And guess what? We had several inches of snow on the Cumberland Plateau too! Check out this snowfall map. East TN was hit hard, as well. What a snow! Cumberland County is in the lower left of the screen. The only snow map I could find was by the NWS of eastern Kentucky. That’s why their area is centered on the map. It looks like Crossville recorded five inches of snow.


Sunday Story

For many, scenes from the Cookeville tornado in early March reminded them of another tornado outbreak in our area 46 years ago this month; The Super Outbreak of April 3-4, 1974.

During that outbreak, the eastern US experienced a tornado outbreak of at least 148 tornadoes across 13 states. The Upper Cumberlands were especially hard hit. Many of the tornadoes in this historic outbreak were quite strong in nature.

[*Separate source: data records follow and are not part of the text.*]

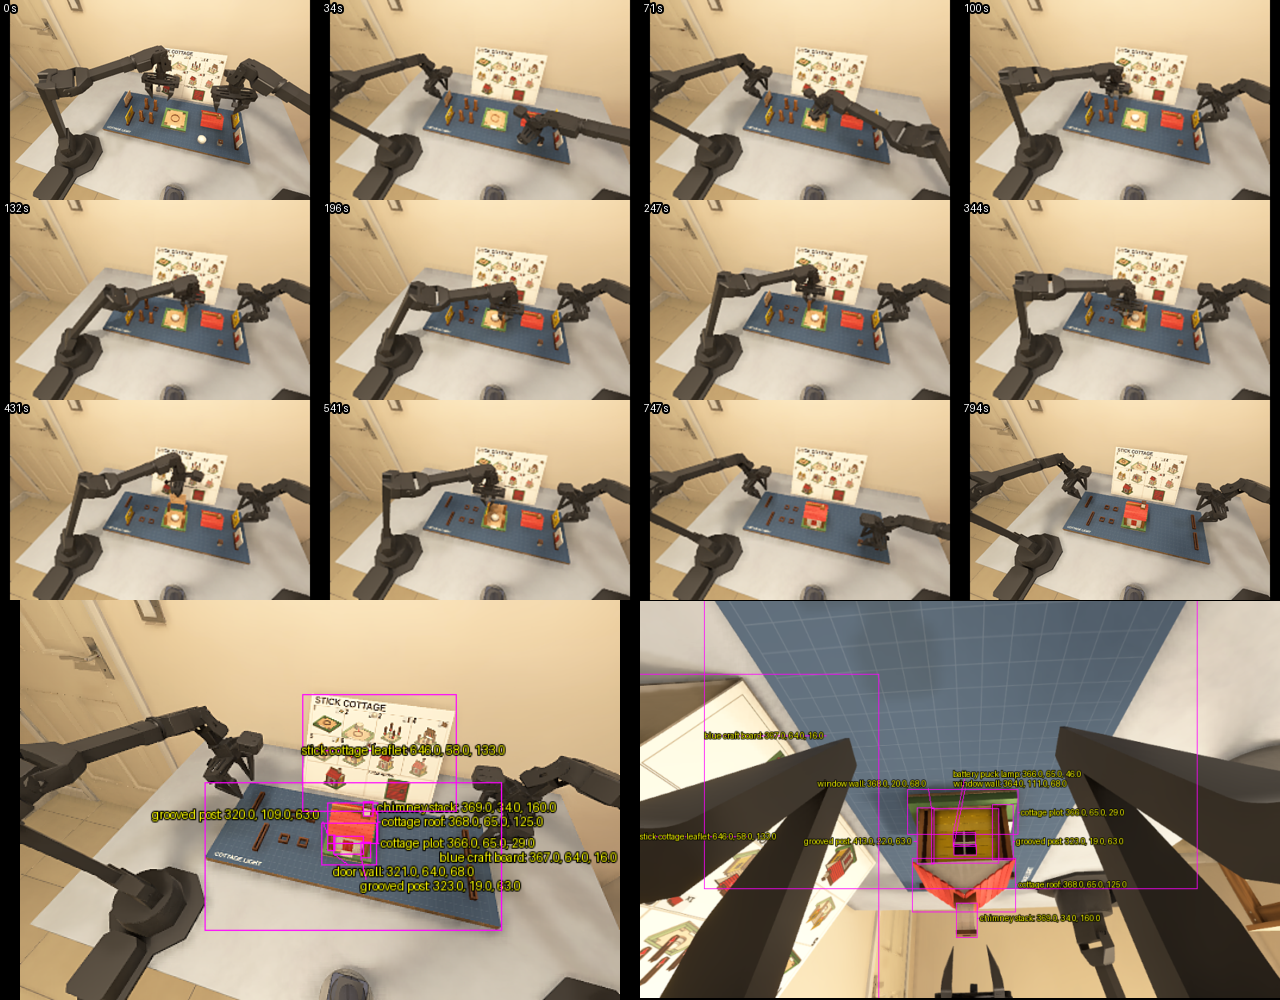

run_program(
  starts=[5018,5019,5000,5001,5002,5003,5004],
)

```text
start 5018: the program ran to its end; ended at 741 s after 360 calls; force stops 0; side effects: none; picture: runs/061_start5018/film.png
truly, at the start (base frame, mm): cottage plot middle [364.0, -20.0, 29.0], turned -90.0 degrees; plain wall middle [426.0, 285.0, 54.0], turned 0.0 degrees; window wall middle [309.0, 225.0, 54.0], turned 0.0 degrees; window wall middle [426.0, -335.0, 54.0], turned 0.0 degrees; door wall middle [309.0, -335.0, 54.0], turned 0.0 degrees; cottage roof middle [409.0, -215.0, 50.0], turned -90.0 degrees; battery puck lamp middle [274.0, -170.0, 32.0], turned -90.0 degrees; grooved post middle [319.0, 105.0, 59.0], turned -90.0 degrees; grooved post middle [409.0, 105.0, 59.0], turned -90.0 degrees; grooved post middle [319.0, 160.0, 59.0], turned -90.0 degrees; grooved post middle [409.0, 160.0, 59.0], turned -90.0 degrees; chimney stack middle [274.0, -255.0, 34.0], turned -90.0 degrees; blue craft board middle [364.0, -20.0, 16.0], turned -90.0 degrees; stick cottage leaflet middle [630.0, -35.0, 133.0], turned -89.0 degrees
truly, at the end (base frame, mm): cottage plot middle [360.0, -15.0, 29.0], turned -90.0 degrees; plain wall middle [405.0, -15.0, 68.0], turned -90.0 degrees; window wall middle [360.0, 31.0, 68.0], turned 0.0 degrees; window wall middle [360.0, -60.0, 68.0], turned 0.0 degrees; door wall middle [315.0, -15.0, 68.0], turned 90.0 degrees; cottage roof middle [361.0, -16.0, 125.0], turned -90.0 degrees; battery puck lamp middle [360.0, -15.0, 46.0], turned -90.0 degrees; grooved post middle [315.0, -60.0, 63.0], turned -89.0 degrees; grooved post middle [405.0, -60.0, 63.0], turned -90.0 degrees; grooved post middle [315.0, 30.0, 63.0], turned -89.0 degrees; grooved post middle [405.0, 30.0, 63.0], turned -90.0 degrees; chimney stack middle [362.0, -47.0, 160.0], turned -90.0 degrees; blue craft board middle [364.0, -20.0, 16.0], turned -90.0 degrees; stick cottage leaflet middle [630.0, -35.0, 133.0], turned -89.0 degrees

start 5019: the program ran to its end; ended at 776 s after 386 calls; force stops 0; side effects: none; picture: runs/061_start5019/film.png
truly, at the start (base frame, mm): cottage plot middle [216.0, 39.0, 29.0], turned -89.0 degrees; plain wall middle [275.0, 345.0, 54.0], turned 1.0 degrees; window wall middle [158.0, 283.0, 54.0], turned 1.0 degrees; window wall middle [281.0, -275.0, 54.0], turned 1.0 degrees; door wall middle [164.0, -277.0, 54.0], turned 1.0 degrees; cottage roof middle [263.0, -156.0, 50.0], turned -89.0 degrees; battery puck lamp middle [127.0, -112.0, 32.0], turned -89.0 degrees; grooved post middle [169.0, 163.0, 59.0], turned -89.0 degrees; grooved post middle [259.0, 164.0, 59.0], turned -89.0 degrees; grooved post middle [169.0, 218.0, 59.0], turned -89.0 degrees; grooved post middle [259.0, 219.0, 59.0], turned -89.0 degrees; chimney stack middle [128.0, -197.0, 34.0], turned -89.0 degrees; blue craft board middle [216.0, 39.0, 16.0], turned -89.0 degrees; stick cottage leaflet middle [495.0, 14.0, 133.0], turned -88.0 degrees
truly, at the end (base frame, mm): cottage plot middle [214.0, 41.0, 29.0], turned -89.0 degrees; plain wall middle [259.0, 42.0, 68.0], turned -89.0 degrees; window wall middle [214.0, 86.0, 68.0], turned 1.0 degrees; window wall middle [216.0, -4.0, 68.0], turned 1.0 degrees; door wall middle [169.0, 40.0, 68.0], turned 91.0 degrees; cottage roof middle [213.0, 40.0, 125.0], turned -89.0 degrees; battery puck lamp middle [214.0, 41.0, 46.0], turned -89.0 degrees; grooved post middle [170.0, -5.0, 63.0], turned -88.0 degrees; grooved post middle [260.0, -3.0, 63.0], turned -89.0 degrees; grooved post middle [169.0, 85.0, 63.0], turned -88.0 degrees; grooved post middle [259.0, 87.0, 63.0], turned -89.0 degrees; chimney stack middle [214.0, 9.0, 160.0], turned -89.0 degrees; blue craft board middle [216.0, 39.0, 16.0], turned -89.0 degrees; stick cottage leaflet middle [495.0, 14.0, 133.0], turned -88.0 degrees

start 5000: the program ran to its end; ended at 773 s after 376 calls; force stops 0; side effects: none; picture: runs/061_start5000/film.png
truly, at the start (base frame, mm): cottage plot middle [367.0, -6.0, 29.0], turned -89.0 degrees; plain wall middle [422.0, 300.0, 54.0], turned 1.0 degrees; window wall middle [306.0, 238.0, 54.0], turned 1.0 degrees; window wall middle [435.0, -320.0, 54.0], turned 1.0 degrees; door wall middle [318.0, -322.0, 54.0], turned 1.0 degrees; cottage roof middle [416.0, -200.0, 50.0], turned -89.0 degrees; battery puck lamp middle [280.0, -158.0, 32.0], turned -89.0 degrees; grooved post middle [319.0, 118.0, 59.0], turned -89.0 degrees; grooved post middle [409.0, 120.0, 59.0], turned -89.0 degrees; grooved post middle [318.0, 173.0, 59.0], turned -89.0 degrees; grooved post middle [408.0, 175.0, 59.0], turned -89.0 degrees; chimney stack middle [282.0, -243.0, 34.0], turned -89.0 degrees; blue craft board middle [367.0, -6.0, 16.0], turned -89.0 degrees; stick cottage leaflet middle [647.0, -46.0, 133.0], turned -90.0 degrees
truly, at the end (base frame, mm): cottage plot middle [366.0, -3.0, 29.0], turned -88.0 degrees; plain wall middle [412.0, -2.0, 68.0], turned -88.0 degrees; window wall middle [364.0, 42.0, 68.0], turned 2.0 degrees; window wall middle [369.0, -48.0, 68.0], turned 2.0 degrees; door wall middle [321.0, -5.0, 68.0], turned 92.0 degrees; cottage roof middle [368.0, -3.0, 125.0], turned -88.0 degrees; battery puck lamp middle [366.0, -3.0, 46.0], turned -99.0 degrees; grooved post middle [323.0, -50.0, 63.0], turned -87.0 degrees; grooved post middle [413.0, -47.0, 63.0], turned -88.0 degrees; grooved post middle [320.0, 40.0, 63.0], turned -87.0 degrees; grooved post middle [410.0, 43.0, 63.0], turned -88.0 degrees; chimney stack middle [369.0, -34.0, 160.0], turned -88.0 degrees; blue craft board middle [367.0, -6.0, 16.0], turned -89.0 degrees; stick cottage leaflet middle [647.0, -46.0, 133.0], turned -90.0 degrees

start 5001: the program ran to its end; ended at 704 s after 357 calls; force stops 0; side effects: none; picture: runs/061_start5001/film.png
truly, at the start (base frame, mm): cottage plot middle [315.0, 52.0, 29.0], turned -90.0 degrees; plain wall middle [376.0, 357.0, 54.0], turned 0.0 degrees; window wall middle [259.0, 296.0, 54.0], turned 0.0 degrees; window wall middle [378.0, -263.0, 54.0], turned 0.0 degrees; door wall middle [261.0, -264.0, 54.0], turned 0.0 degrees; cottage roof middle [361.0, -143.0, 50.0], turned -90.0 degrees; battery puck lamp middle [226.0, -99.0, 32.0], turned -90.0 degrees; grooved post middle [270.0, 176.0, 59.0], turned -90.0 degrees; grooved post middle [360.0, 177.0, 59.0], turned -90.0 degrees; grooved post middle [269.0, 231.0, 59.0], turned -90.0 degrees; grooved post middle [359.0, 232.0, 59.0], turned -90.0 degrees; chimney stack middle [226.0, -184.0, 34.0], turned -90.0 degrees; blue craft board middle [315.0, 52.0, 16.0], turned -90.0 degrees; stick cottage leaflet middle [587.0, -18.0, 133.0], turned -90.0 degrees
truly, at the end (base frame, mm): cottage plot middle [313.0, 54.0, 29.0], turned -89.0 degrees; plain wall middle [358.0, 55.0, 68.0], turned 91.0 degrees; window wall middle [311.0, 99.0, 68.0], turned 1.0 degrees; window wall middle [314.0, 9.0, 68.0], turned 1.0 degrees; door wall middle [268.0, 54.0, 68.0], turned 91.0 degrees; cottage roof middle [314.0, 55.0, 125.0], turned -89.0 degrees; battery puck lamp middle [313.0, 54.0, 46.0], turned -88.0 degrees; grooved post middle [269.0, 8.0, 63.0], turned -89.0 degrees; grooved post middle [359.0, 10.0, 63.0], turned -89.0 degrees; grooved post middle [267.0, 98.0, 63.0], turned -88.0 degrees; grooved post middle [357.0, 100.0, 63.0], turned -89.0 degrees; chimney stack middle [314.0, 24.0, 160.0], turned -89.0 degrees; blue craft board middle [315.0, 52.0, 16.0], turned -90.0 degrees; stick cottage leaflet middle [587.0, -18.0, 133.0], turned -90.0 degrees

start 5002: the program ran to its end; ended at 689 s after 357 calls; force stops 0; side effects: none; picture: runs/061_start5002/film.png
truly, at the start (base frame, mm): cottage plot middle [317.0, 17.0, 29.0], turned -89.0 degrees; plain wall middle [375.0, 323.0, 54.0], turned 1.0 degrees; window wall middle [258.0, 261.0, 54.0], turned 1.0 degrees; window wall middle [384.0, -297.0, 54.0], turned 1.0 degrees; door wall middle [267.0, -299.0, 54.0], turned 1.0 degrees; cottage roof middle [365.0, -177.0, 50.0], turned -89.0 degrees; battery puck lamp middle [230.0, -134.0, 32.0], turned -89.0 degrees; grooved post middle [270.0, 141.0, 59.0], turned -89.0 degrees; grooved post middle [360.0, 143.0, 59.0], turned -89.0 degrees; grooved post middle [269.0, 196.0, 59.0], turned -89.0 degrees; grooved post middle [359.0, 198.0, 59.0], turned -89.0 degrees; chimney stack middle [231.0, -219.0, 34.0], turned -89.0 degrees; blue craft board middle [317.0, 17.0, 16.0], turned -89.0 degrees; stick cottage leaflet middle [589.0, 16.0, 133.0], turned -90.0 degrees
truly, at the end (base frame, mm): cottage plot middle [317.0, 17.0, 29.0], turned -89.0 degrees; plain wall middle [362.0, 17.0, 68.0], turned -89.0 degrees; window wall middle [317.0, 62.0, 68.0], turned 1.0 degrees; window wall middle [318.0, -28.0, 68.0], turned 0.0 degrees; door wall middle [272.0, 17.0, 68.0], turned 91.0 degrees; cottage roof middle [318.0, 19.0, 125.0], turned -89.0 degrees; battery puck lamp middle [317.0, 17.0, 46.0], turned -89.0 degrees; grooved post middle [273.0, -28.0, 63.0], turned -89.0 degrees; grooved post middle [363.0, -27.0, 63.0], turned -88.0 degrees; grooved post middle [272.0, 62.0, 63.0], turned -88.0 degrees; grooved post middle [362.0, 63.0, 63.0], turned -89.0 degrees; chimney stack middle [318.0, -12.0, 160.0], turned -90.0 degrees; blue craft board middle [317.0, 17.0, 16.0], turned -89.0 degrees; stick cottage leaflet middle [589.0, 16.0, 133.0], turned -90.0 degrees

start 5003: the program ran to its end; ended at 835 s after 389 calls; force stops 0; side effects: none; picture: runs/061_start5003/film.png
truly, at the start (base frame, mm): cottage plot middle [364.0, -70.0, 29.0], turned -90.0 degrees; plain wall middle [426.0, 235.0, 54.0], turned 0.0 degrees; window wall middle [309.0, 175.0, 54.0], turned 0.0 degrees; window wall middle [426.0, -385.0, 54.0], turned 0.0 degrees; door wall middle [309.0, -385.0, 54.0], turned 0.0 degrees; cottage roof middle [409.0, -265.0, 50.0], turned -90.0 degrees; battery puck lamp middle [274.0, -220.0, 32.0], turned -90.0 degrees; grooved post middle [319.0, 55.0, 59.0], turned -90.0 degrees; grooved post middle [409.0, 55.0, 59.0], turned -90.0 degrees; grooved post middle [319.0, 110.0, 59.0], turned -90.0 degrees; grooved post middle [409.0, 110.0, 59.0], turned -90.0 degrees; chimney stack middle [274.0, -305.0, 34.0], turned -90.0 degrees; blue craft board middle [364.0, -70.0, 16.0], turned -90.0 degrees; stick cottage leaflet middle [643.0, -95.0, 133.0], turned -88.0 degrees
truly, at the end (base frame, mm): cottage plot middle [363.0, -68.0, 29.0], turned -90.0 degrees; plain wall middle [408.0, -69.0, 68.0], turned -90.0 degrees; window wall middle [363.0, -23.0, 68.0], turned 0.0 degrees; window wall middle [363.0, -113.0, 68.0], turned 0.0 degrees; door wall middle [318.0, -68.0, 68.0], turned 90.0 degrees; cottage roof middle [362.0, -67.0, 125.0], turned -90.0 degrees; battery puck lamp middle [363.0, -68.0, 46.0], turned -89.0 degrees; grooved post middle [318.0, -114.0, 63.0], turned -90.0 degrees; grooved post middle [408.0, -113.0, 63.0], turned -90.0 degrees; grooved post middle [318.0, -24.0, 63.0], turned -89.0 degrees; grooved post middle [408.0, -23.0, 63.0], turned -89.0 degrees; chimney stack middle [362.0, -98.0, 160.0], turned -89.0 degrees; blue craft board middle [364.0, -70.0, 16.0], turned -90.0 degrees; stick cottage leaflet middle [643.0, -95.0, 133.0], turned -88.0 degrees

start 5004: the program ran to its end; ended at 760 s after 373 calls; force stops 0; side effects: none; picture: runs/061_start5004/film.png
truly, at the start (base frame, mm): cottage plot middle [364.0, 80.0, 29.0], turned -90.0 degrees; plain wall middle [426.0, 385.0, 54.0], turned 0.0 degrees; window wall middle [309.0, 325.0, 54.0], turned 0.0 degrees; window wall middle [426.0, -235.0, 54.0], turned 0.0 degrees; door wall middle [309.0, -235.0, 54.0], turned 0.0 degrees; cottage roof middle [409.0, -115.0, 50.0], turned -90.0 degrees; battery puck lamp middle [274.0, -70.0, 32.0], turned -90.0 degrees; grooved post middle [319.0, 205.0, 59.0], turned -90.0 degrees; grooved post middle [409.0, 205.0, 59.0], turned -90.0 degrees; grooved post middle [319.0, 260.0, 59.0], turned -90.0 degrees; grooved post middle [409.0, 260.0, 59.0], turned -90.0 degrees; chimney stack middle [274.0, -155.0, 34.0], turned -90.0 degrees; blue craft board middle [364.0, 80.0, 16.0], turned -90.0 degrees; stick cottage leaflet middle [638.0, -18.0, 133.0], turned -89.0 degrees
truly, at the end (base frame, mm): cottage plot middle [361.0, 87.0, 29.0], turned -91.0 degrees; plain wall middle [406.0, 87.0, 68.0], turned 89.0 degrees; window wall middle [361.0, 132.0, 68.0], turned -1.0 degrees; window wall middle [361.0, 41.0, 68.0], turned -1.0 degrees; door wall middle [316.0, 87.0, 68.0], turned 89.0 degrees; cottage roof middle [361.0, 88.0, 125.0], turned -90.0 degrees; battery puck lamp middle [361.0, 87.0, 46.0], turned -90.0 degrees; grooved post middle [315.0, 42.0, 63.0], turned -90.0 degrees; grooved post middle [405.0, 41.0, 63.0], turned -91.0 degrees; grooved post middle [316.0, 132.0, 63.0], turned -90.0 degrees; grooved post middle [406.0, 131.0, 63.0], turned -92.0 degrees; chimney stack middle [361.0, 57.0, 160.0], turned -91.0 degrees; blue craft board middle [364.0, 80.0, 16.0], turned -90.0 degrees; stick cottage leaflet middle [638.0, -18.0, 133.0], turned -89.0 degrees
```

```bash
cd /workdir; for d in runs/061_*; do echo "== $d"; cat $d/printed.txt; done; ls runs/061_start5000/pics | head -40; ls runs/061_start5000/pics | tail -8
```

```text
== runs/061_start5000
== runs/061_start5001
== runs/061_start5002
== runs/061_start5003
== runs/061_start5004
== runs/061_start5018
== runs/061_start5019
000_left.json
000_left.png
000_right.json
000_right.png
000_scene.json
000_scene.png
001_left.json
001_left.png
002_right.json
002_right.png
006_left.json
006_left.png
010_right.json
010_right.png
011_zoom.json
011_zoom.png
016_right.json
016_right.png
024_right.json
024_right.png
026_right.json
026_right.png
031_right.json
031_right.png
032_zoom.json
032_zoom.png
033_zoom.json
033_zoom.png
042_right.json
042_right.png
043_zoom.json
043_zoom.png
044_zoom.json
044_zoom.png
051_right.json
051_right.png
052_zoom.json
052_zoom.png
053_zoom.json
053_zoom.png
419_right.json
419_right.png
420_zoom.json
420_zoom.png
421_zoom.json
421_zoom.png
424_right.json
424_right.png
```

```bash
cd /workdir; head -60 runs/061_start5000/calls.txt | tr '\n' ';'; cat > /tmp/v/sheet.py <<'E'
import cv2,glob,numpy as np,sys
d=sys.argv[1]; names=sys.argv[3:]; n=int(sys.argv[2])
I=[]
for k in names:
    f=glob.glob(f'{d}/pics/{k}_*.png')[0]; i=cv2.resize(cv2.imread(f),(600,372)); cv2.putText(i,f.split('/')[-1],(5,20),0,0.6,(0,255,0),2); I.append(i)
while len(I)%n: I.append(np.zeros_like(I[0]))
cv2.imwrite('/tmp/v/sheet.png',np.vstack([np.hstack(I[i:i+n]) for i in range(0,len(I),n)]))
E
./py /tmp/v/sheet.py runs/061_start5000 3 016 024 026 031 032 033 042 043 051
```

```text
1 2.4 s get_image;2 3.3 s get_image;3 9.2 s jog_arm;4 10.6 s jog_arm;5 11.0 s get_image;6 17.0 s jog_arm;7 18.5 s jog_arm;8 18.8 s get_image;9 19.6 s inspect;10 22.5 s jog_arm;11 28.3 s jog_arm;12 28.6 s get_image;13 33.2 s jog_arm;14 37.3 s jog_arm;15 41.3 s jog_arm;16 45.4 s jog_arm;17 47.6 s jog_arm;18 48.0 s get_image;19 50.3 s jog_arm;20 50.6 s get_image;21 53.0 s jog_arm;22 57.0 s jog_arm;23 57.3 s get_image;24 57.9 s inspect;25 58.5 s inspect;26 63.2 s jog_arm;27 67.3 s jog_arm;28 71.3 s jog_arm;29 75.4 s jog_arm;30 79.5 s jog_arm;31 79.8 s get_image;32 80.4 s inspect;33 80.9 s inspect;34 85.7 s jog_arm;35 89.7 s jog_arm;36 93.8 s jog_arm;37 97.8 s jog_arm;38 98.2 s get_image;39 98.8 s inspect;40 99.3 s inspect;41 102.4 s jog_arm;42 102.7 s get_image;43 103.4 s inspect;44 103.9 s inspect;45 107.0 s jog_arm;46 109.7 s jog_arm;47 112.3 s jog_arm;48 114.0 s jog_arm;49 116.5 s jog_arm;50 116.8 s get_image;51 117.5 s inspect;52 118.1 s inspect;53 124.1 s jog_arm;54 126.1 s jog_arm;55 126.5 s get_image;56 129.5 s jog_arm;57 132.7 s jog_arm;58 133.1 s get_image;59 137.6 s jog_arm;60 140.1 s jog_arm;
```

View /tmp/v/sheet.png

In the height of the outbreak, a supercell thunderstorm developed in southern Middle Tennessee. That storm spawned a deadly F-4 tornado that carved a horrific path of destruction on the southeast side of Cookeville. Ten people lost their lives. Before the tornado last month, that was the deadliest tornado to ever hit Putnam County.

The cell that spawned that twister then moved northeast to Wilder, were sporadic damage was reported. The cell then quickly strengthened and spawned another violent F-4 twister just south and east of Jamestown. That twister claimed seven lives.

To date, these are some of the most powerful tornadoes the plateau has ever experienced. The last strong tornado of that outbreak struck northern Cumberland County, along Plateau Road and crossing Highway 127 North to Potato Farm Road. Despite the destruction caused by that F-3 tornado, no one was killed.

The 1974 Super Outbreak led to tremendous changes in how we get our watches and warnings. The National Weather Service revamped their watch/warning protocols and those changes have likely saved numerous lives in the years since.

Thankfully, strong to violent tornadoes are very rare, especially in our neck of the woods. Let’s just hope for a quieter spring severe weather season!

Baldwin’s Sight-of-the-Day

This is the last light of the day, as the sun sets, on the Presidential Range of New Hampshire on Saturday. What a sight, right?


You all have a great day!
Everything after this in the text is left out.